In the privacy of his journal, he could also admit now, if obliquely, to seeing himself as a figure of some larger importance. After noting in one entry that his horse had overfed on grass and water, Adams speculated wryly, “My biographer will scarcely introduce my little mare and her adventures.”
He could still search his soul over which path to follow. “To what object are my views directed?” he asked. “Am I grasping at money, or scheming for power?” Yes, he was amassing a library, but to what purpose? “Fame, fortune, power say some, are the ends intended by a library. The service of God, country, clients, fellow men, say others. Which of these
lie nearest my heart?
What plan of reading or reflection or business can be pursued by a man who is now at Pownalborough [Maine], then at Martha’s Vineyard, next at Boston, then at Taunton, presently at Barnstable, then at Concord, now at Salem, then at Cambridge, and afterward Worcester. Now at Sessions, then at Pleas, now in Admiralty, now at Superior Court, then in the gallery of the House. . . . Here and there and everywhere, a rambling, roving, vagrant, vagabond life.
Yet when Jonathan Sewall, who had become attorney general of the province, called on Adams at the request of governor Francis Bernard to offer him the office of advocate general in the Court of Admiralty, a plum for an ambitious lawyer, Adams had no difficulty saying no.
Politically he and Sewall were on opposing sides, Sewall having become an avowed Tory.
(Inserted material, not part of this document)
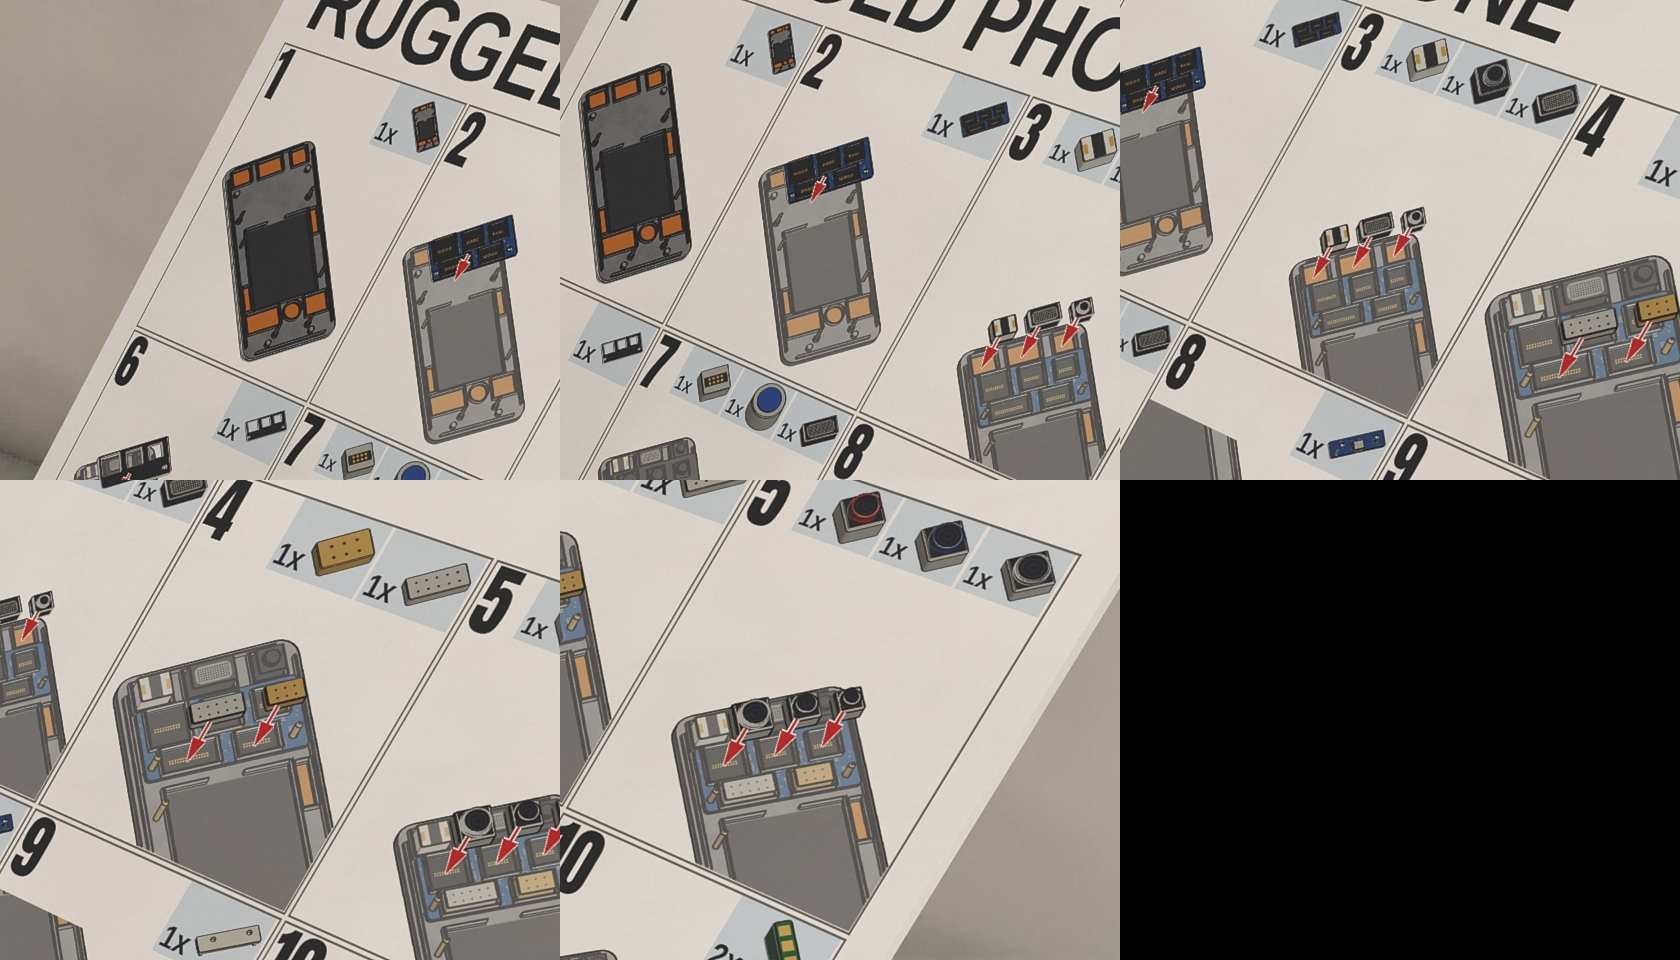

Yet they tried to remain friends. “He always called me John and I him Jonathan,” remembered Adams, “and I often said to him, I wish my name were David.” Both understood that the office, lucrative in itself, was, in Adams’s words, a “sure introduction to the most profitable business in the province.” Sewall, with his large Brattle Street house in Cambridge, was himself an example of how high one could rise. Yet so open a door to prosperity, not to say the gratification to one’s vanity, that a royal appointment might offer tempted Adams not at all.
With Boston full of red-coated British troops — sent in 1768 to keep order, as another round of taxes was imposed by Parliament, this time on paper, tea, paint, and glass — the atmosphere in the city turned incendiary. Incidents of violence broke out between townsmen and soldiers, the hated “Lobsterbacks.”
The crisis came in March of 1770, a year already shadowed for John and Abigail by the loss of a child. A baby girl, Susanna, born since the move to Boston and named for John’s mother, had died in February at a little more than a year old. Adams was so upset by the loss that he could not speak of it for years.